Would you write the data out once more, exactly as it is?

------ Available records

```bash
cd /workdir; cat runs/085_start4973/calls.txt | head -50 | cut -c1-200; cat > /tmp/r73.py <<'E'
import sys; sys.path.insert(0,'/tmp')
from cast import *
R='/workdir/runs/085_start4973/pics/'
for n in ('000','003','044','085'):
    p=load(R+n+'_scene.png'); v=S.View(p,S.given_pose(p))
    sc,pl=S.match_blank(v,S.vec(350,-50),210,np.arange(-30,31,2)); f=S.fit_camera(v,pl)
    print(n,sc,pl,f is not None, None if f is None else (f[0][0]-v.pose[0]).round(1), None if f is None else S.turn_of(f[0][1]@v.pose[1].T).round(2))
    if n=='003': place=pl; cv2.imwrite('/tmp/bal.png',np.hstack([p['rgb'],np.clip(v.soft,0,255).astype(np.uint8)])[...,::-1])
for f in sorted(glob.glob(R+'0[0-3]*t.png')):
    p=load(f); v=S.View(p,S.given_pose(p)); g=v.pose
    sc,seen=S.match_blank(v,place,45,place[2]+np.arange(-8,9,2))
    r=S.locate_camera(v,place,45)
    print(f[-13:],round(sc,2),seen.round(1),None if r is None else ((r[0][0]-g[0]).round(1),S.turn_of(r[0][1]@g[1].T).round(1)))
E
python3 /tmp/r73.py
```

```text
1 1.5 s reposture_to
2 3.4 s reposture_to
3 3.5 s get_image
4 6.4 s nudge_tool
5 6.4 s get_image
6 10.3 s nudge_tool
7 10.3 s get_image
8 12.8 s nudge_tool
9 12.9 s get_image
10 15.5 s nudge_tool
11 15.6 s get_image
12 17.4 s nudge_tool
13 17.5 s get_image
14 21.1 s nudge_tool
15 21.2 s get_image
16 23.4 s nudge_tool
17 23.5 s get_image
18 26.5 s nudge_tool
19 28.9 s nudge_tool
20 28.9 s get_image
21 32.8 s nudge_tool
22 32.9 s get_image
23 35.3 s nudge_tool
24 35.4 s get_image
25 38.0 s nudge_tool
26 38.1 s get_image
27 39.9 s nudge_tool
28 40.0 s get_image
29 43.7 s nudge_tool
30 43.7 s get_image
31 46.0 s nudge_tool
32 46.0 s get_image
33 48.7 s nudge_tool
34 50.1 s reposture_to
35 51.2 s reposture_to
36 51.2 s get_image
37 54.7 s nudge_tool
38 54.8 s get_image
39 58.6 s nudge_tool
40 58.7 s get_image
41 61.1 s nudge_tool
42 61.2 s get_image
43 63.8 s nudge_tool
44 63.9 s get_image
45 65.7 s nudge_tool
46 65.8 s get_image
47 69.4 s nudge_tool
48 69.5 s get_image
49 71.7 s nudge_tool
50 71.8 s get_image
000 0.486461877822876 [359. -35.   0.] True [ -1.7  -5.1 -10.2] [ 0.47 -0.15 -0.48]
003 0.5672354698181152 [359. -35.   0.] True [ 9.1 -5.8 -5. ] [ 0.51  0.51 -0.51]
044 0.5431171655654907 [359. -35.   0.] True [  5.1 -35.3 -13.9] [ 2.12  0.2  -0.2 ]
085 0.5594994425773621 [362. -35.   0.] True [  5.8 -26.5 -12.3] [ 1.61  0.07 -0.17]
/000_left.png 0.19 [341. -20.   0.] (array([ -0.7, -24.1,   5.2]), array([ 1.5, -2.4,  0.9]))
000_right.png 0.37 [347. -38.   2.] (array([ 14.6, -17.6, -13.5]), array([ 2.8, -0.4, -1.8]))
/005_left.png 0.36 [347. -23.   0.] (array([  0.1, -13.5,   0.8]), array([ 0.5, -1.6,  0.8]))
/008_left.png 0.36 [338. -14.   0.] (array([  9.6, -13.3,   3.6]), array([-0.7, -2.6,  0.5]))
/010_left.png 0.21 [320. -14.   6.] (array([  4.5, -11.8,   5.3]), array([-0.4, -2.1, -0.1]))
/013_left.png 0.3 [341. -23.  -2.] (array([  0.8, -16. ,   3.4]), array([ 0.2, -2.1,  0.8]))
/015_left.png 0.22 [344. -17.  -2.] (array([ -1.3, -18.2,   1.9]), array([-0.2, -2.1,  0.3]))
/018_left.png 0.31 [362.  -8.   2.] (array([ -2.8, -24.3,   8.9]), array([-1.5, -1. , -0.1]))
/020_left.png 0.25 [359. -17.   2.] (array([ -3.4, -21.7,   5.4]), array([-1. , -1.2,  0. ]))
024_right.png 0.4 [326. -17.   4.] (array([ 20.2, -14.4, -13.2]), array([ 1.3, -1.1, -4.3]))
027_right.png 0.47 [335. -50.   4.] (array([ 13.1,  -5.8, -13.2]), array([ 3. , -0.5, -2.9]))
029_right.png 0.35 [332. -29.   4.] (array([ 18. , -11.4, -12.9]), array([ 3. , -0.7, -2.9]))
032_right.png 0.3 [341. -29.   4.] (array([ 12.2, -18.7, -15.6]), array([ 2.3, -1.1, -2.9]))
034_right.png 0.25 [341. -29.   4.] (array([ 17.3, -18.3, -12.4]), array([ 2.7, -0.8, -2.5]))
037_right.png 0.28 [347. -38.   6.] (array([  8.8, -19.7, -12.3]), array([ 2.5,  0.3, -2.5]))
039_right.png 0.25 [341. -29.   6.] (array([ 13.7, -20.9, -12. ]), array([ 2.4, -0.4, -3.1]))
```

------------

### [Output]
```bash
cd /workdir; cat runs/085_start4973/calls.txt | head -50 | cut -c1-200; cat > /tmp/r73.py <<'E'
import sys; sys.path.insert(0,'/tmp')
from cast import *
R='/workdir/runs/085_start4973/pics/'
for n in ('000','003','044','085'):
    p=load(R+n+'_scene.png'); v=S.View(p,S.given_pose(p))
    sc,pl=S.match_blank(v,S.vec(350,-50),210,np.arange(-30,31,2)); f=S.fit_camera(v,pl)
    print(n,sc,pl,f is not None, None if f is None else (f[0][0]-v.pose[0]).round(1), None if f is None else S.turn_of(f[0][1]@v.pose[1].T).round(2))
    if n=='003': place=pl; cv2.imwrite('/tmp/bal.png',np.hstack([p['rgb'],np.clip(v.soft,0,255).astype(np.uint8)])[...,::-1])
for f in sorted(glob.glob(R+'0[0-3]*t.png')):
    p=load(f); v=S.View(p,S.given_pose(p)); g=v.pose
    sc,seen=S.match_blank(v,place,45,place[2]+np.arange(-8,9,2))
    r=S.locate_camera(v,place,45)
    print(f[-13:],round(sc,2),seen.round(1),None if r is None else ((r[0][0]-g[0]).round(1),S.turn_of(r[0][1]@g[1].T).round(1)))
E
python3 /tmp/r73.py
```

```text
1 1.5 s reposture_to
2 3.4 s reposture_to
3 3.5 s get_image
4 6.4 s nudge_tool
5 6.4 s get_image
6 10.3 s nudge_tool
7 10.3 s get_image
8 12.8 s nudge_tool
9 12.9 s get_image
10 15.5 s nudge_tool
11 15.6 s get_image
12 17.4 s nudge_tool
13 17.5 s get_image
14 21.1 s nudge_tool
15 21.2 s get_image
16 23.4 s nudge_tool
17 23.5 s get_image
18 26.5 s nudge_tool
19 28.9 s nudge_tool
20 28.9 s get_image
21 32.8 s nudge_tool
22 32.9 s get_image
23 35.3 s nudge_tool
24 35.4 s get_image
25 38.0 s nudge_tool
26 38.1 s get_image
27 39.9 s nudge_tool
28 40.0 s get_image
29 43.7 s nudge_tool
30 43.7 s get_image
31 46.0 s nudge_tool
32 46.0 s get_image
33 48.7 s nudge_tool
34 50.1 s reposture_to
35 51.2 s reposture_to
36 51.2 s get_image
37 54.7 s nudge_tool
38 54.8 s get_image
39 58.6 s nudge_tool
40 58.7 s get_image
41 61.1 s nudge_tool
42 61.2 s get_image
43 63.8 s nudge_tool
44 63.9 s get_image
45 65.7 s nudge_tool
46 65.8 s get_image
47 69.4 s nudge_tool
48 69.5 s get_image
49 71.7 s nudge_tool
50 71.8 s get_image
000 0.486461877822876 [359. -35.   0.] True [ -1.7  -5.1 -10.2] [ 0.47 -0.15 -0.48]
003 0.5672354698181152 [359. -35.   0.] True [ 9.1 -5.8 -5. ] [ 0.51  0.51 -0.51]
044 0.5431171655654907 [359. -35.   0.] True [  5.1 -35.3 -13.9] [ 2.12  0.2  -0.2 ]
085 0.5594994425773621 [362. -35.   0.] True [  5.8 -26.5 -12.3] [ 1.61  0.07 -0.17]
/000_left.png 0.19 [341. -20.   0.] (array([ -0.7, -24.1,   5.2]), array([ 1.5, -2.4,  0.9]))
000_right.png 0.37 [347. -38.   2.] (array([ 14.6, -17.6, -13.5]), array([ 2.8, -0.4, -1.8]))
/005_left.png 0.36 [347. -23.   0.] (array([  0.1, -13.5,   0.8]), array([ 0.5, -1.6,  0.8]))
/008_left.png 0.36 [338. -14.   0.] (array([  9.6, -13.3,   3.6]), array([-0.7, -2.6,  0.5]))
/010_left.png 0.21 [320. -14.   6.] (array([  4.5, -11.8,   5.3]), array([-0.4, -2.1, -0.1]))
/013_left.png 0.3 [341. -23.  -2.] (array([  0.8, -16. ,   3.4]), array([ 0.2, -2.1,  0.8]))
/015_left.png 0.22 [344. -17.  -2.] (array([ -1.3, -18.2,   1.9]), array([-0.2, -2.1,  0.3]))
/018_left.png 0.31 [362.  -8.   2.] (array([ -2.8, -24.3,   8.9]), array([-1.5, -1. , -0.1]))
/020_left.png 0.25 [359. -17.   2.] (array([ -3.4, -21.7,   5.4]), array([-1. , -1.2,  0. ]))
024_right.png 0.4 [326. -17.   4.] (array([ 20.2, -14.4, -13.2]), array([ 1.3, -1.1, -4.3]))
027_right.png 0.47 [335. -50.   4.] (array([ 13.1,  -5.8, -13.2]), array([ 3. , -0.5, -2.9]))
029_right.png 0.35 [332. -29.   4.] (array([ 18. , -11.4, -12.9]), array([ 3. , -0.7, -2.9]))
032_right.png 0.3 [341. -29.   4.] (array([ 12.2, -18.7, -15.6]), array([ 2.3, -1.1, -2.9]))
034_right.png 0.25 [341. -29.   4.] (array([ 17.3, -18.3, -12.4]), array([ 2.7, -0.8, -2.5]))
037_right.png 0.28 [347. -38.   6.] (array([  8.8, -19.7, -12.3]), array([ 2.5,  0.3, -2.5]))
039_right.png 0.25 [341. -29.   6.] (array([ 13.7, -20.9, -12. ]), array([ 2.4, -0.4, -3.1]))
```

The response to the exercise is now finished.